Servidores do Ministério Público Federal em todo o país se preparam para cruzar os braços na próxima quinta-feira. Pela primeira vez, a paralisação que planejam não será por melhores salários ou benefícios. Eles são contra o próprio plano de carreira, prestes a ser encaminhado ao Congresso. O Sindicato e a Associação dos servidores da instituição denunciam que o plano vai oficializar a distribuição de todos os tipos de cargo a pessoas sem vínculo com o serviço público. A secretaria-geral do MPU contesta a acusação, dizendo que o plano de carreira discrimina o que é função comissionada (específica para o servidor) e cargo em comissão, que será dividido meio a meio entre concursados e pessoas sem vínculo.

A prática irregular, freqüente dentro das procuradorias de acordo com as entidades que defendem a categoria, já foi condenada por auditoria do Tribunal de Contas da União, que no início do ano deu prazo de 180 dias para a exoneração de funcionários nomeados em situação irregular. Mas, enquanto os procuradores travam brigas homéricas para substituir funcionários contratados por servidores concursados, o MPU recorre ao Supremo Tribunal Federal (STF) justamente para não fazer essa troca, sugerida durante avaliação do TCU e exigida em três ações do sindicato dos servidores.

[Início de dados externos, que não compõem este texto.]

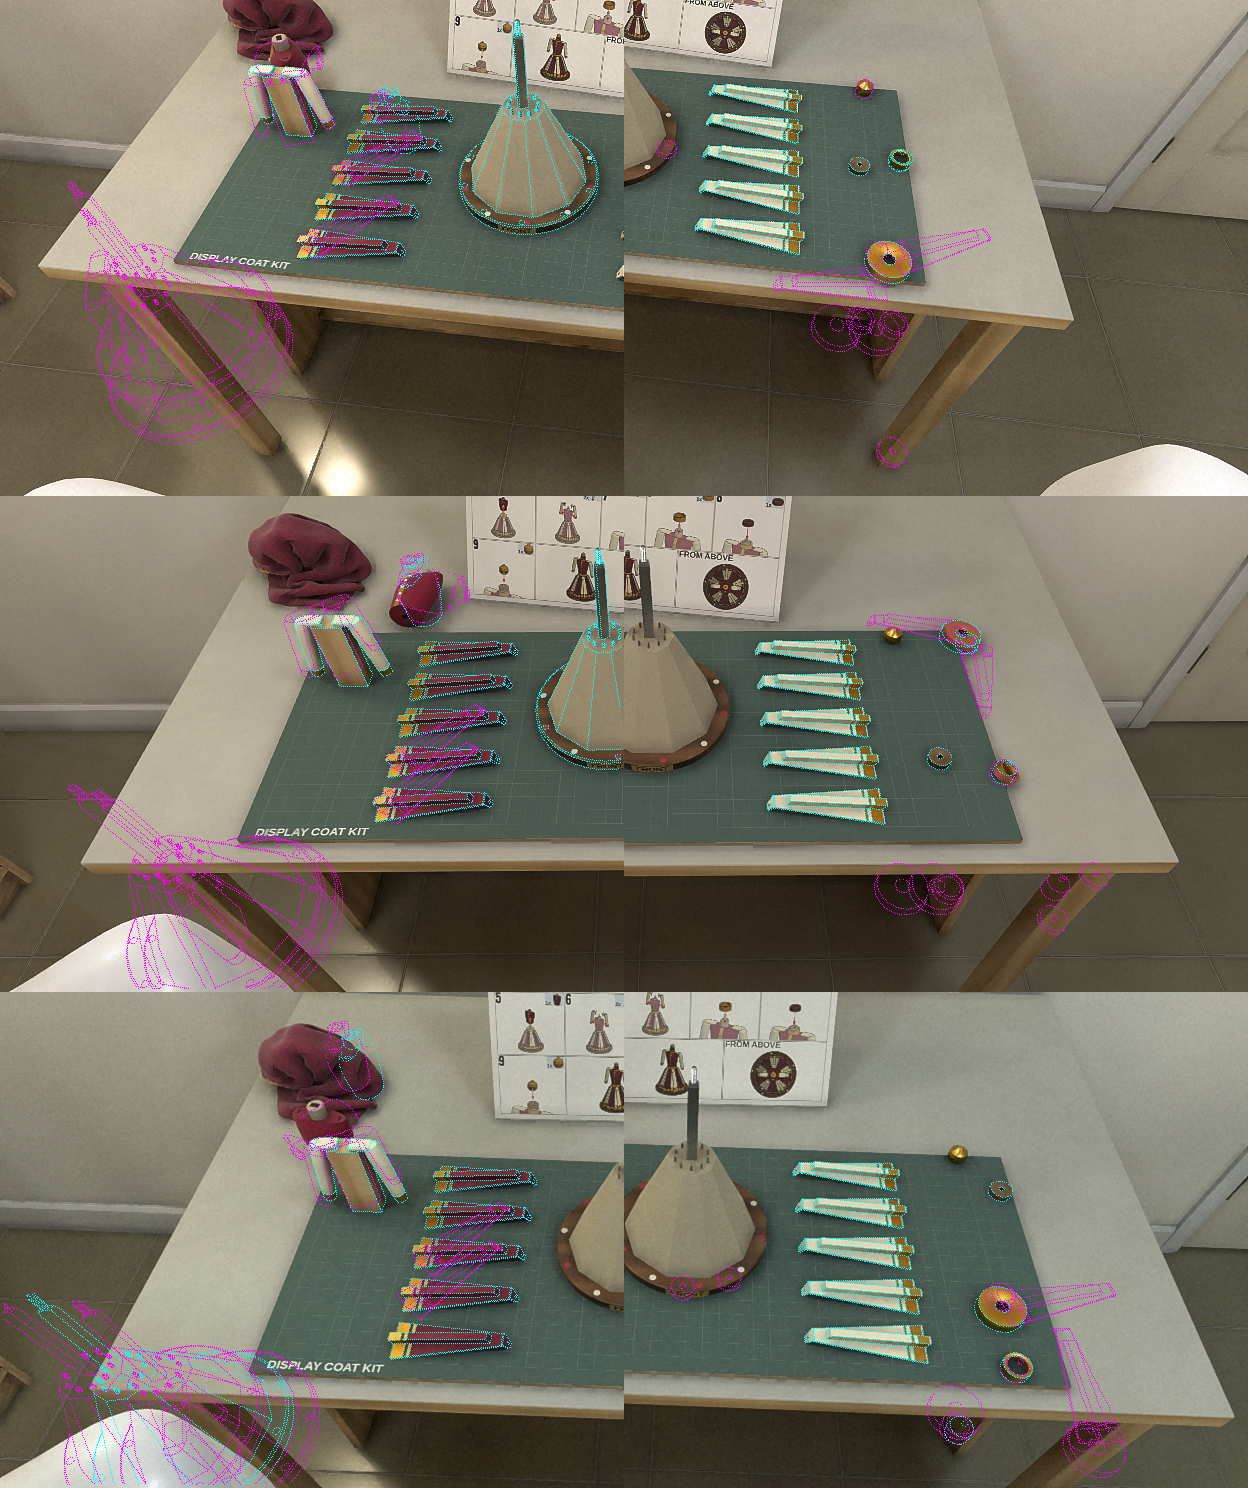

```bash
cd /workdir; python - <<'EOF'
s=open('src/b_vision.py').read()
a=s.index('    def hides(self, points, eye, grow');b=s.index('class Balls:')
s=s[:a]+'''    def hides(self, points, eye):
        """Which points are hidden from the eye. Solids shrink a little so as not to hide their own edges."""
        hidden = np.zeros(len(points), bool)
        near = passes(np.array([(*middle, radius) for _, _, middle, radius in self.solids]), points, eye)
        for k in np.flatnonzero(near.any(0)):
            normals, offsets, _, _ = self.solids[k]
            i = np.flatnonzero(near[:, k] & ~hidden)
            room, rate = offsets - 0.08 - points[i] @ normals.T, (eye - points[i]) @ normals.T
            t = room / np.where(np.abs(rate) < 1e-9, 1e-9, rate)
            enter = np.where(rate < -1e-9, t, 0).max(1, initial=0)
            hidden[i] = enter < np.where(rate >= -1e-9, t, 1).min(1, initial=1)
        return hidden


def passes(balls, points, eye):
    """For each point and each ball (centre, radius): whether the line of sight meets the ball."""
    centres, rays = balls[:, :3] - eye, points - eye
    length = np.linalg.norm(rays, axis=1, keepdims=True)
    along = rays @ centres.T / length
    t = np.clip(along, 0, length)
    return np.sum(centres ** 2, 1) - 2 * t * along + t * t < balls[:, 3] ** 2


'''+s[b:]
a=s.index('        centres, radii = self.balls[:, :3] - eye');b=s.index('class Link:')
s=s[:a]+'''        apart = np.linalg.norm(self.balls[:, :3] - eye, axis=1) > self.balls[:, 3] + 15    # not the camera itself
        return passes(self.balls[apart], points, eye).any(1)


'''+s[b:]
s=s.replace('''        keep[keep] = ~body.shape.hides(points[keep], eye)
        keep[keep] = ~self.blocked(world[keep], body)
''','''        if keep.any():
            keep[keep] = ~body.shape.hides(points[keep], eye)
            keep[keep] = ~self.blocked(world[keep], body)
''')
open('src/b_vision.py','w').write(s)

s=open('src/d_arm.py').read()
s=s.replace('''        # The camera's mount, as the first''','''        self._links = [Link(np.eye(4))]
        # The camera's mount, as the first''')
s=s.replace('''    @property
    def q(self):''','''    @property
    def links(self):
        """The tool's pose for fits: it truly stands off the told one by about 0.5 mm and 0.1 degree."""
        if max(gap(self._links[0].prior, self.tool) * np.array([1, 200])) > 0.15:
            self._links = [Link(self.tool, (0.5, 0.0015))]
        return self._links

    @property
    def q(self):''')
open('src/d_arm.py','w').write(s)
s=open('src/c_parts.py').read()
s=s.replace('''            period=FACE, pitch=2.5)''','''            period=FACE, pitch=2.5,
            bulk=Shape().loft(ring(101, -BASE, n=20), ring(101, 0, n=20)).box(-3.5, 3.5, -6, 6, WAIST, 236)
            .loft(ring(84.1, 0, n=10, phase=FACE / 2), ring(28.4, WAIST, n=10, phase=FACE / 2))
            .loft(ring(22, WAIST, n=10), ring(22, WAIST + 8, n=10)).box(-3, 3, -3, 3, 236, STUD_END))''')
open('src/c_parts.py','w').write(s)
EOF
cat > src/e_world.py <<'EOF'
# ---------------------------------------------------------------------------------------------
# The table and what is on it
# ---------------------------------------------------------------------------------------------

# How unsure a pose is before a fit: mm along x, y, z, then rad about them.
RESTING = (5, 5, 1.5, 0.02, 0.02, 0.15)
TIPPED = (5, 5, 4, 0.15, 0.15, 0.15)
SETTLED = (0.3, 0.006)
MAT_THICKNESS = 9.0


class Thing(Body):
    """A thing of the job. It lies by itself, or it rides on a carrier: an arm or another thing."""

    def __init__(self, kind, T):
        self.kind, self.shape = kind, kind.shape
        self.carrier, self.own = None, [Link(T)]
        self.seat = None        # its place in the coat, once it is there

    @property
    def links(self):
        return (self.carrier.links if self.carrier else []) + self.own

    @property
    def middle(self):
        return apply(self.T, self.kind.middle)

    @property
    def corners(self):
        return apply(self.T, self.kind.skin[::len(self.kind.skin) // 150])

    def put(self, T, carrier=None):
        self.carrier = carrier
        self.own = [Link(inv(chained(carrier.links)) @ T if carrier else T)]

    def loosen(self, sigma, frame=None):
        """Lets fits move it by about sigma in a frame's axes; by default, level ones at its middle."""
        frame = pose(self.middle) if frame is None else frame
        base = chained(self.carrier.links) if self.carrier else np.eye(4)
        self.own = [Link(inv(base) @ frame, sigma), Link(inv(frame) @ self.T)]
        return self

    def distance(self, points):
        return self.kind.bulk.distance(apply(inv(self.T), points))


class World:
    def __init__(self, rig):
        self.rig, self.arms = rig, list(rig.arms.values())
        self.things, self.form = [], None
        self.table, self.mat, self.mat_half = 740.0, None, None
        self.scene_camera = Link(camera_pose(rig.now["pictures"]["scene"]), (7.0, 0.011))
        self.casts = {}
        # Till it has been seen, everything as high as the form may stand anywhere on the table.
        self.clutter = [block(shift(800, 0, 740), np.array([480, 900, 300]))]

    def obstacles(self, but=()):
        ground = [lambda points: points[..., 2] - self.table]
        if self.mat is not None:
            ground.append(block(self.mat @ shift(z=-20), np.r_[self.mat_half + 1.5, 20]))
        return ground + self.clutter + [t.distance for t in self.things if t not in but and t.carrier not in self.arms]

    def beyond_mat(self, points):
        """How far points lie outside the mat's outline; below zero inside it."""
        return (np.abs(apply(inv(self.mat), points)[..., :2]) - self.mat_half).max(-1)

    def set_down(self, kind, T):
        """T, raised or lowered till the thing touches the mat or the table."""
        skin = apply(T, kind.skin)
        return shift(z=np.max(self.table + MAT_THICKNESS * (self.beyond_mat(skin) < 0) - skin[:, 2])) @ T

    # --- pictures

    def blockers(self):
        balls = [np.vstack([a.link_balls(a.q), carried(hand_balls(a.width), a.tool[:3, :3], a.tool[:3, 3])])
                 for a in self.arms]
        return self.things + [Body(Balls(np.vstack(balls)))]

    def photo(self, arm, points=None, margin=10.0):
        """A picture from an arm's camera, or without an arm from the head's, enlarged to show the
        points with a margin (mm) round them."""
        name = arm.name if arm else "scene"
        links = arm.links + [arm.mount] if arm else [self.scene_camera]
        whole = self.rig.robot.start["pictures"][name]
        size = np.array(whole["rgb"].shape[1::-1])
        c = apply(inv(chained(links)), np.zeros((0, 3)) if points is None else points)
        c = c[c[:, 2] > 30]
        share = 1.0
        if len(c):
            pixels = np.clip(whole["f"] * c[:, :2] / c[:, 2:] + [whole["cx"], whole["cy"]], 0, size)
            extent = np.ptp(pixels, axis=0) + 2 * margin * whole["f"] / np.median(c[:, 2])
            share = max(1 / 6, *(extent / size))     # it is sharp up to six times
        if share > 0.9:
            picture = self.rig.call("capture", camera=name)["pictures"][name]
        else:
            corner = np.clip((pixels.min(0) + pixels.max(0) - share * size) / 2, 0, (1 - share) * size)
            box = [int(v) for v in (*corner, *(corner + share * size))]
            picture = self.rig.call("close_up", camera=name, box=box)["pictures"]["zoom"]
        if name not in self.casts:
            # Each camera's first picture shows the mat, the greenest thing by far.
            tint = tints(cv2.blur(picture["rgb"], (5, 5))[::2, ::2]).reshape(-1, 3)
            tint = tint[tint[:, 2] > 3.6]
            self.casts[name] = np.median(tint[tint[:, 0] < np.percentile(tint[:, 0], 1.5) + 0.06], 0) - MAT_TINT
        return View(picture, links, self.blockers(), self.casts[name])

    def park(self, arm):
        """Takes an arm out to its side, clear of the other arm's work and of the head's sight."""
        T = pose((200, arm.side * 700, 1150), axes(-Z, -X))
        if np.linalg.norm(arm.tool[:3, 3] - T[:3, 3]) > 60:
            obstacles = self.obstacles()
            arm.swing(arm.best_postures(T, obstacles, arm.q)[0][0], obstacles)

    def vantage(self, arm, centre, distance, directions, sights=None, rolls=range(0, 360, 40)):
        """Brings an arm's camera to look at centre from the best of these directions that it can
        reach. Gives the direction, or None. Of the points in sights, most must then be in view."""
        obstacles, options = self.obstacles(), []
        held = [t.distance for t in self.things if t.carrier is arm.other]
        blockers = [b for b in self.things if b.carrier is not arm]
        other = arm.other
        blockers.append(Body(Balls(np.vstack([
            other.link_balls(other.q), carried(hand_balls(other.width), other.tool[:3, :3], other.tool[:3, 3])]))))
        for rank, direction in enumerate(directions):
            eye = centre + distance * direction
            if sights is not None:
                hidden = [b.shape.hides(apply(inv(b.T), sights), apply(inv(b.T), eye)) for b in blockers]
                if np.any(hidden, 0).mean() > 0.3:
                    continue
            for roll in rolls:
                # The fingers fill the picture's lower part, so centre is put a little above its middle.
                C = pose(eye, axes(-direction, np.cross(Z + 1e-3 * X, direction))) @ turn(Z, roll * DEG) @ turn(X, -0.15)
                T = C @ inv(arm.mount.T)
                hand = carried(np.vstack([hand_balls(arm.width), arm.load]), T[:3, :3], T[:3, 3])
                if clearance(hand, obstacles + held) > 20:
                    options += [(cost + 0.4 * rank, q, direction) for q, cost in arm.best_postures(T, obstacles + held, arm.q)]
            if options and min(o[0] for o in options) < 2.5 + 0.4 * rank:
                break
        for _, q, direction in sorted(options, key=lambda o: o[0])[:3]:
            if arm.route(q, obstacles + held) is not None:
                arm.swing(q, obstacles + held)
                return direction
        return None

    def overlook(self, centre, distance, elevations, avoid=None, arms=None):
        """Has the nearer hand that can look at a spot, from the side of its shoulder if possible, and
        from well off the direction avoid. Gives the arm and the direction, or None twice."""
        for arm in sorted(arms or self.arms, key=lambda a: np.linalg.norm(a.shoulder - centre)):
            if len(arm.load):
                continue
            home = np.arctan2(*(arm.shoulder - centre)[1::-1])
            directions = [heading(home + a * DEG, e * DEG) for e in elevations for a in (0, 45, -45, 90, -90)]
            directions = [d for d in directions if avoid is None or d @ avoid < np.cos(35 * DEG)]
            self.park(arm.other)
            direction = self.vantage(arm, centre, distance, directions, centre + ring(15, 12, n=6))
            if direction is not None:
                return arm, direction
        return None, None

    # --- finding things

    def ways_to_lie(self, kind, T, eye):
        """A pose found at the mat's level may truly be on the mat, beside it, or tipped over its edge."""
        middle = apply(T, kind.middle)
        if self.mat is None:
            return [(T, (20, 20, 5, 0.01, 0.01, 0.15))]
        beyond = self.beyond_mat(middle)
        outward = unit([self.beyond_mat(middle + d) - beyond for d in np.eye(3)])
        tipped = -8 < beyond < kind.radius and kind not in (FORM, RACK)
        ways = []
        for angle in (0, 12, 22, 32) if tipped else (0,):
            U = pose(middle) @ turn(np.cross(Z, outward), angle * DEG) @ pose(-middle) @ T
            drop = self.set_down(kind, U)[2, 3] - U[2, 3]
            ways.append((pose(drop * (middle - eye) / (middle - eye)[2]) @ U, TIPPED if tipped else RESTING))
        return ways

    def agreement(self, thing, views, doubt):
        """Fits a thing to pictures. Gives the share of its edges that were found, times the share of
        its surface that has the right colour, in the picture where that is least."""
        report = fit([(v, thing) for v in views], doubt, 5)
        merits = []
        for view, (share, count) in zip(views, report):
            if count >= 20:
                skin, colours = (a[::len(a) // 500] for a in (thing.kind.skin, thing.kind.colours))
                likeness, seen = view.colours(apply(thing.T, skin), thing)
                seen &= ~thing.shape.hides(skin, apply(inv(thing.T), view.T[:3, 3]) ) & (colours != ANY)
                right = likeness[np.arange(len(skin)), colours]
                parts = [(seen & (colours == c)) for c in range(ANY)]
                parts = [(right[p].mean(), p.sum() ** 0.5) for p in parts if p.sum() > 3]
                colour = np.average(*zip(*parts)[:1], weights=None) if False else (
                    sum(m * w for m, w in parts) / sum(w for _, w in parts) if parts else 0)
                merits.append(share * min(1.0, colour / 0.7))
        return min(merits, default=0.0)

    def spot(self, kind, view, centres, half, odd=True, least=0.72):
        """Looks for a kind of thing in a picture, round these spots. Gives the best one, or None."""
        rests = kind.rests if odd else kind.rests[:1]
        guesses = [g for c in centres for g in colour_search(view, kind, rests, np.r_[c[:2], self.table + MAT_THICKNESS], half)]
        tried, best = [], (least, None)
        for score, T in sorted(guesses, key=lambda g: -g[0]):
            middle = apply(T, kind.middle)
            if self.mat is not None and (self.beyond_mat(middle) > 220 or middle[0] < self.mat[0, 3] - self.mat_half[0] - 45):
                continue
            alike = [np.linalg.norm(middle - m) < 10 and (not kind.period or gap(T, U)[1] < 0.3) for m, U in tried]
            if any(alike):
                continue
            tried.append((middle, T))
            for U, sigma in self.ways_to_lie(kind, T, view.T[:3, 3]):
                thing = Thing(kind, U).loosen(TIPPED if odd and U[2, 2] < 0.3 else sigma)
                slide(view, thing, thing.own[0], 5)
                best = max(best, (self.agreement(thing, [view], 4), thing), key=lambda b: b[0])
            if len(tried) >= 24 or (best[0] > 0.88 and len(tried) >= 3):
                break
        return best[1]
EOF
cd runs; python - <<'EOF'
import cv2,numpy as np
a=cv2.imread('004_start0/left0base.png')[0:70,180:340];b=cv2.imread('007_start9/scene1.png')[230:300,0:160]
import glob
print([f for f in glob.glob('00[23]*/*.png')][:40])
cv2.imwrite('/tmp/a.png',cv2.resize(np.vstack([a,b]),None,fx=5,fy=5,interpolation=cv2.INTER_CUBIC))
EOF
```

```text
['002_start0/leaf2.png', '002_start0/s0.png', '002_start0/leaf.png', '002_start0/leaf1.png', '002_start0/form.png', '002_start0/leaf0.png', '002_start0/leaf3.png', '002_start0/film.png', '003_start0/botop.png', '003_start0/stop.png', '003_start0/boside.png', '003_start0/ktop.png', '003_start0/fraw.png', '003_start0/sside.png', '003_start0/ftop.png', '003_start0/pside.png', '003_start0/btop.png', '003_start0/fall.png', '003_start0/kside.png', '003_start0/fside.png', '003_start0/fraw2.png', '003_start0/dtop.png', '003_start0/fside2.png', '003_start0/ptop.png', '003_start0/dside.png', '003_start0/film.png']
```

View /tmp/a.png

“O MPU é hoje vitima daquele jargão popular, que diz: casa de ferreiro, espeto de pau”, lamenta o presidente do sindicato da categoria, Luiz Ivan Cunha Oliveira. De acordo com o relatório confidencial assinado pelo sindicalista e encaminhado ao procurador-geral da República, no Rio de Janeiro 42% das pessoas que exercem cargos em comissão não são concursadas. No Acre, a situação é ainda mais grave. O sindicato dos servidores do MPU denuncia que pelo menos três funcionários foram indicados a pedidos de políticos, sem passar por uma avaliação de conhecimentos e capacidade técnica.

Ausência de servidores

O argumento do MPU para tantas nomeações de pessoas de fora da instituição é a ausência de servidores do quadro capacitados para desenvolver atividades técnicas específicas. O secretário-geral do MPF, Carlos Frederico Santos, afirma que o MPU não fere a lei. “As entidades que defendem os servidores da instituição querem que 100% das funções comissionadas sejam ocupadas por funcionários de carreira. Mas, para alguns cargos, são necessárias pessoas de fora, da confiança do procurador”, diz Carlos Frederico.

Ele avalia que as mudanças previstas no plano de carreira em nenhum momento aumentam as cotas para funcionários sem vínculo. “Dos 2.707 cargos de confiança da casa, apenas 443 serão para pessoas de fora”, afirma o secretário-geral, lembrando que a entidade está, a partir da resolução do Conselho, mais atenta aos casos de indicação de procuradores, inclusive para gabinetes de colegas.